Earthquake Question----QUICK-----ANSWER IT IN ENGLISH (20)

2006-11-01 11:48 am
Question:
1Where are the Afghaistan earthquakes?
2What cause earthquakes?
3What damage did the earthsquakes cause?
4Why did so many people die in the Afghanistan earthquakes?

回答 (2)

2006-11-01 10:14 pm
✔ 最佳答案
1. The appearance of Afghanistan earthquakes are not uniform. It appears all across the whole region. October 8, 2005, a 7.6 magnitude earthquake hit eastern Afghanistan. On April 6, 2004, eastern province of Badakhshan in Afghanistan experienced a 6.6 magnitude earthquake. On March 26, 2002, earthquake struck the northern province of Baghlan in Afghanistan. In May 1998, another earthquake struck the northern and northeastern province of Takhar and Badakhshan. In that same year in Feb, another earthquake struck Takhar.

2. Afghanistan is located on Eurasian plate, which is close to the boundary of crust collision with the Arabian Plate and lies on the traverse plate boundary with the Indian plate. Therefore, large amount of pressure build up underneath the crust that needs to be released in form of earthquakes. The more active tranverse boundary with Indian plate causes more earthquakes in these few years. However, the Arabian Plate boundary also moves at a rate of 22mm/year when compared to approximately 40mm/year in the Indian plate.

Actually, Q3 and Q4 is related...
3. In March 2002 earthquake, more than 2000 people were killed, 4000 people had been injured with at least 20000 people left homeless.
May 1998 earthquake, 5,000 were killed.
Feb 1998 earthquake 4500 were killed.

4. Earthquake causes uncountable damamge to the area. This is because once an earthquake struck, it destroyed most of the transport network, which was vital for food and medical supplies. Those who were injured or left homeless did not have access to clean water and no medicine was avaliable directly to them after the quake. As most of the Afghanistan population depends on aid relief even "BEFORE" the quake, the impoverished communities was not able to help themselves after the quake (as they did not have excess food storage in the country to assist themselves once a disaster strike). Their mud-brick built homes was not stable enough to fight the earthquake.... Therefore, as earthquake struck their mud-brick houses became : rubbles, which kind of bury most of those alive...

2006-11-01 16:33:28 補充:
Just wondering..... Your topic is on earthquakes in Afghanistan, not War in Afghanistan, right??
參考: BBC, all different types of geological and earthquake websites.... but analyzed by me :)
2006-11-01 12:39 pm
Afghanistan is located in the heart of Central Asia. The country is officially named the Islamic Republic of Afghanistan (Pashtu: D'Afghanistan Islami Jamhuriat; Dari: Jamhuriat-i Islami-i Afghanistan).

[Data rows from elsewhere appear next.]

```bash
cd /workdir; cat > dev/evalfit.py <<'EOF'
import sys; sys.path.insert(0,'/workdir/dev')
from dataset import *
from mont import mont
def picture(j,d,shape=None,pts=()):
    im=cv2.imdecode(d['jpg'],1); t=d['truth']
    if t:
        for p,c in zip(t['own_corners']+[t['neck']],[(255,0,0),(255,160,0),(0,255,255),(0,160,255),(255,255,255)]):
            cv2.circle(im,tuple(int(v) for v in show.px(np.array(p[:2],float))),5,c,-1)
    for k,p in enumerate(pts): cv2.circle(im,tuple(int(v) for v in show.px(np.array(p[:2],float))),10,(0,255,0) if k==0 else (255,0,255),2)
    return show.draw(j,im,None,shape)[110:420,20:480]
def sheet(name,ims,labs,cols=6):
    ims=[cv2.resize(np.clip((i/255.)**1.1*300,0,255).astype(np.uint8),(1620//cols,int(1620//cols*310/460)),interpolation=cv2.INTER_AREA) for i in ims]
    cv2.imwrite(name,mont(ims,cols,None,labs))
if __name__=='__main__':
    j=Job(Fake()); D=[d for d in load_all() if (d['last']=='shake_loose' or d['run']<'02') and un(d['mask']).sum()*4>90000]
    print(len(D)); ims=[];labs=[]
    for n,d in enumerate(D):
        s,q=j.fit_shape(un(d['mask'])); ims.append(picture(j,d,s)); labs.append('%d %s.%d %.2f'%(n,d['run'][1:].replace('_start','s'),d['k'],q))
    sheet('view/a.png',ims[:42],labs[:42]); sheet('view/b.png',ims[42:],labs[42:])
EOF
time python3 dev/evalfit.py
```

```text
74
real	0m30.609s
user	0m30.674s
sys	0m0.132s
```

The 2001 war in Afghanistan started in October 2001, in the wake of the September 11, 2001 attacks on the United States, marking the beginning of its War on Terrorism campaign, seeking to oust the Taliban and find al-Qaeda leader Osama bin Laden. The Afghan Northern Alliance provided the majority of forces, while the U.S. and fellow NATO members the United Kingdom, Canada, France, Italy, Spain, Portugal, and Germany, along with Australia, Pakistan, and New Zealand, provided support. The U.S. military name of the conflict was Operation Enduring Freedom.1

The officially-stated purpose of the invasion was to target al-Qaeda members, and to punish the Taliban government in Afghanistan which had provided support and haven to al-Qaeda.


about the death:

According to Marc W. Herold's Dossier on Civilian Victims of United States' Aerial Bombing at least 3700 and probably closer to 5000 civilians were killed as a result of U.S. bombing[8]. Herold's study omitted those killed indirectly, when air strikes cut off their access to hospitals, food or electricity. Also exempt were bomb victims who later died of their injuries. When there were different casualty figures from the same incident, in 90% of cases Professor Herold chose a lower figure.

Some people, however, dispute Herold's estimates. Joshua Muravchik of the American Enterprise Institute and Carl Conetta of the Project on Defense Alternatives question Herold's heavy use of the Afghan Islamic Press (the Taliban's official mouthpiece) and claim tallies provided them were suspicious. Conetta also claims statistical errors in Herold's study[9] [10]. Conetta's study puts total civilian casualties between 1000 and 1300 [11]. A Los Angeles Times study put the number of collateral dead between 1,067 and 1,201.